CMAC: sign_to_buffer and Context::verify

aws-lc-rs/src/cmac.rs

@@ -358,33 +358,71 @@ impl Context {
  /// Panics if the CMAC tag length exceeds the maximum allowed length, indicating memory corruption.
  pub fn sign(mut self) -> Result<Tag, Unspecified> {
  let mut output = [0u8; MAX_CMAC_TAG_LEN];
- let mut out_len = MaybeUninit::<usize>::uninit();
+ let output_len = {
+ let result = internal_sign(&mut self, &mut output)?;
+ result.len()
+ };
+
+ Ok(Tag {
+ bytes: output,
+ len: output_len,
+ })
+ }
 
- unsafe {
- if 1 != indicator_check!(CMAC_Final(
- self.key.ctx.as_mut_ptr(),
- output.as_mut_ptr(),
- out_len.as_mut_ptr(),
- )) {
- return Err(Unspecified);
- }
+ /// Finalizes the CMAC calculation and verifies whether the resulting value
+ /// equals the provided `tag`.
+ ///
+ /// `verify` consumes the context so it cannot be (mis-)used after `verify`
+ /// has been called.
+ ///
+ /// The verification is done in constant time to prevent timing attacks.
+ ///
+ /// # Errors
+ /// `error::Unspecified` if the tag does not match or if CMAC calculation fails.
+ //
+ // # FIPS
+ // Use this function with one of the following algorithms:
+ // * `AES_128`
+ // * `AES_256`
+ #[inline]
+ pub fn verify(mut self, tag: &[u8]) -> Result<(), Unspecified> {
+ let mut output = [0u8; MAX_CMAC_TAG_LEN];
+ let output_len = {
+ let result = internal_sign(&mut self, &mut output)?;
+ result.len()
+ };
 
- let actual_len = out_len.assume_init();
- // This indicates a memory corruption.
- assert!(
- actual_len <= MAX_CMAC_TAG_LEN,
- "CMAC tag length {actual_len} exceeds maximum {MAX_CMAC_TAG_LEN}"
- );
- if actual_len != self.key.algorithm.tag_len() {
- return Err(Unspecified);
- }
+ constant_time::verify_slices_are_equal(&output[0..output_len], tag)
+ }
+}
 
- Ok(Tag {
- bytes: output,
- len: actual_len,
- })
- }
+pub(crate) fn internal_sign<'in_out>(
+ ctx: &mut Context,
+ output: &'in_out mut [u8],
+) -> Result<&'in_out mut [u8], Unspecified> {
+ let mut out_len = MaybeUninit::<usize>::uninit();
+
+ if 1 != indicator_check!(unsafe {
+ CMAC_Final(
+ ctx.key.ctx.as_mut_ptr(),
+ output.as_mut_ptr(),
+ out_len.as_mut_ptr(),
+ )
+ }) {
+ return Err(Unspecified);
+ }
+ let actual_len = unsafe { out_len.assume_init() };
+
+ // This indicates a memory corruption.
+ debug_assert!(
+ actual_len <= MAX_CMAC_TAG_LEN,
+ "CMAC tag length {actual_len} exceeds maximum {MAX_CMAC_TAG_LEN}"
+ );
+ if actual_len != ctx.key.algorithm.tag_len() {
+ return Err(Unspecified);
  }
+
+ Ok(&mut output[0..actual_len])
 }
 
 /// Calculates the CMAC of `data` using the key `key` in one step.
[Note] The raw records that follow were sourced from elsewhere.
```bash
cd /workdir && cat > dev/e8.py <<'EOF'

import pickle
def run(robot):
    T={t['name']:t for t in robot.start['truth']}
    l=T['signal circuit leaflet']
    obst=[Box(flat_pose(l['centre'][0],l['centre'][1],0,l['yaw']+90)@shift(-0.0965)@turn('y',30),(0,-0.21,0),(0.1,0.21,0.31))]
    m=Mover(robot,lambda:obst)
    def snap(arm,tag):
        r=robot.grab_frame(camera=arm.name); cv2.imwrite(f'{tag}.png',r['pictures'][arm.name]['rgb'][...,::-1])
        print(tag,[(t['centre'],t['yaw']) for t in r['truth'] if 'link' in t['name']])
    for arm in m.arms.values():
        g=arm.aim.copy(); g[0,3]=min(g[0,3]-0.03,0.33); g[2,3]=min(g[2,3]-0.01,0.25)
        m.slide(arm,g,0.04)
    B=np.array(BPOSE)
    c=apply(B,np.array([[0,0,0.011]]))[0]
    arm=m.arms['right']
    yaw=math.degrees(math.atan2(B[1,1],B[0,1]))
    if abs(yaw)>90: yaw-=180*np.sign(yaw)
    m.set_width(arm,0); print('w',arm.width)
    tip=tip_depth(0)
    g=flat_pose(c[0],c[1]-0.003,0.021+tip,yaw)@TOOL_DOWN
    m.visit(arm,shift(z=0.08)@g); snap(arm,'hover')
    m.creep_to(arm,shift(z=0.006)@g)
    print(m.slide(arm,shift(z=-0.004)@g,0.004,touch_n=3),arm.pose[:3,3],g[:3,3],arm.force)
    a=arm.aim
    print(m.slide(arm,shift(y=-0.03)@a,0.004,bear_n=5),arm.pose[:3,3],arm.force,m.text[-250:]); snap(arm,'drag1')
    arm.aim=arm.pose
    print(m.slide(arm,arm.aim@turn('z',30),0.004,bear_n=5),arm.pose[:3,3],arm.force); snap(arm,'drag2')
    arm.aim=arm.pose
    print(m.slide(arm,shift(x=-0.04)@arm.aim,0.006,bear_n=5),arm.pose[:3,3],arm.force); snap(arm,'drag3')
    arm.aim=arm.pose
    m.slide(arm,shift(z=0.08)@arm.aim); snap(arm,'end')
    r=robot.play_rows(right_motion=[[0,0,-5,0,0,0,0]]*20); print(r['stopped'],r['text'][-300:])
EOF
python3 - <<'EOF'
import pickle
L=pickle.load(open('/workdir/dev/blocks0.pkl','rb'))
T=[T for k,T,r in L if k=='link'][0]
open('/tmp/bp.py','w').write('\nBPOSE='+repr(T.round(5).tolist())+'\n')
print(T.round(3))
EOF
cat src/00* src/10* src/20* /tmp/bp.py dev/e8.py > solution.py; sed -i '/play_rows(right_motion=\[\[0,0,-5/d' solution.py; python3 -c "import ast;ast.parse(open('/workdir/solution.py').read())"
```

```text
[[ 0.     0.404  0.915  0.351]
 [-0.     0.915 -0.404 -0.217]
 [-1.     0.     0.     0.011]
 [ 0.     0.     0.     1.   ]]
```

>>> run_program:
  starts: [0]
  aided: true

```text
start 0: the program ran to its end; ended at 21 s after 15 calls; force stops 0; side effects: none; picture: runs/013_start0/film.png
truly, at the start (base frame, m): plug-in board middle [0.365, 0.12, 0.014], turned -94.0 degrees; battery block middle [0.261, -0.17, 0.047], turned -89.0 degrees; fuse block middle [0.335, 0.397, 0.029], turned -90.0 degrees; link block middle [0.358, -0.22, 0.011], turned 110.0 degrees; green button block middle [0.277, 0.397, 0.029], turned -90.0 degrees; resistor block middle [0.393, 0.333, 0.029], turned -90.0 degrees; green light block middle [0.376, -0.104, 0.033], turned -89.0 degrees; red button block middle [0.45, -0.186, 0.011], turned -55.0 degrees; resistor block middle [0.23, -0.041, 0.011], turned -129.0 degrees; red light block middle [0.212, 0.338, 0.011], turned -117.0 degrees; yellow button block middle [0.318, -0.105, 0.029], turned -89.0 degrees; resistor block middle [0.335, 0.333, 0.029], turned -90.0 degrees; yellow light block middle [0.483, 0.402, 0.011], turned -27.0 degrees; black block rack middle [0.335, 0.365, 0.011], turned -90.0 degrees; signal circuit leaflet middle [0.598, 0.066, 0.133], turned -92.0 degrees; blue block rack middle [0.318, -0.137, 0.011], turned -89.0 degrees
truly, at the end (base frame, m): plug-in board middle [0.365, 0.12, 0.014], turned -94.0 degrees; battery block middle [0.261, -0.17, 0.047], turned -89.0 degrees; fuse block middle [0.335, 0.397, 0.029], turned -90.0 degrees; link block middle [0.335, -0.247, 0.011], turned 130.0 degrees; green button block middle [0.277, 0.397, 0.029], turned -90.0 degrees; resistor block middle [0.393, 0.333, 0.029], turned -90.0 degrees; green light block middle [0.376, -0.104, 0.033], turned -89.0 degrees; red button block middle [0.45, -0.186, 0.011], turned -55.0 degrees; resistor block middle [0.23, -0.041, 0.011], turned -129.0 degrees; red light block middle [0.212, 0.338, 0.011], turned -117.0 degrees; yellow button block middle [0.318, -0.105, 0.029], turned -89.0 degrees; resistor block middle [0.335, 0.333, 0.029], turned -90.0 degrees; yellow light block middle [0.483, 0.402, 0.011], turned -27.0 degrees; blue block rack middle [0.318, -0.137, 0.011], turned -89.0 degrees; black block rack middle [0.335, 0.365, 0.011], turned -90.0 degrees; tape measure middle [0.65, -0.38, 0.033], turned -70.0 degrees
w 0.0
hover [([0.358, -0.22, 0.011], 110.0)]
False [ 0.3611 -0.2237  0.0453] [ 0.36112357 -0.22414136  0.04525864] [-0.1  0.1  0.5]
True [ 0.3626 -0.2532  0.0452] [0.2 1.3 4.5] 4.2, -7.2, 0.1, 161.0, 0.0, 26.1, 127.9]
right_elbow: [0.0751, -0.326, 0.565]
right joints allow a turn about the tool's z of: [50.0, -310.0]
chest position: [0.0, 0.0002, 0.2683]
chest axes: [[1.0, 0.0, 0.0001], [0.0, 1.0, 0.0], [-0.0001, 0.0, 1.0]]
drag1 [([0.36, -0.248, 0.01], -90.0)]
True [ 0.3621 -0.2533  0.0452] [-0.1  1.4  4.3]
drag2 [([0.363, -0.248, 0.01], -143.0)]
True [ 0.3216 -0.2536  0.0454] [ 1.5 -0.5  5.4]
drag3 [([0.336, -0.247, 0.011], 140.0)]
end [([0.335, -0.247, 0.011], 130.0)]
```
@@ -408,22 +446,62 @@ pub fn sign(key: &Key, data: &[u8]) -> Result<Tag, Unspecified> {
  ctx.sign()
 }
 
+/// Calculates the CMAC of `data` using the key `key` in one step, writing the
+/// result into the provided `output` buffer.
+///
+/// Use `Context` to calculate CMACs where the input is in multiple parts.
+///
+/// The `output` buffer must be at least as large as the algorithm's tag length
+/// (obtainable via `key.algorithm().tag_len()`). The returned slice will be a
+/// sub-slice of `output` containing exactly the tag bytes.
+///
+/// It is generally not safe to implement CMAC verification by comparing the
+/// return value of `sign_to_buffer` to a tag. Use `verify` for verification instead.
+//
+// # FIPS
+// Use this function with one of the following algorithms:
+// * `AES_128`
+// * `AES_256`
+//
+/// # Errors
+/// `error::Unspecified` if the output buffer is too small or if the CMAC calculation fails.
+#[inline]
+pub fn sign_to_buffer<'out>(
+ key: &Key,
+ data: &[u8],
+ output: &'out mut [u8],
+) -> Result<&'out mut [u8], Unspecified> {
+ if output.len() < key.algorithm().tag_len() {
+ return Err(Unspecified);
+ }
+
+ let mut ctx = Context::with_key(key);
+ ctx.update(data)?;
+
+ internal_sign(&mut ctx, output)
+}
+
 /// Calculates the CMAC of `data` using the signing key `key`, and verifies
 /// whether the resultant value equals `tag`, in one step.
 ///
-/// The verification will be done in constant time to prevent timing attacks.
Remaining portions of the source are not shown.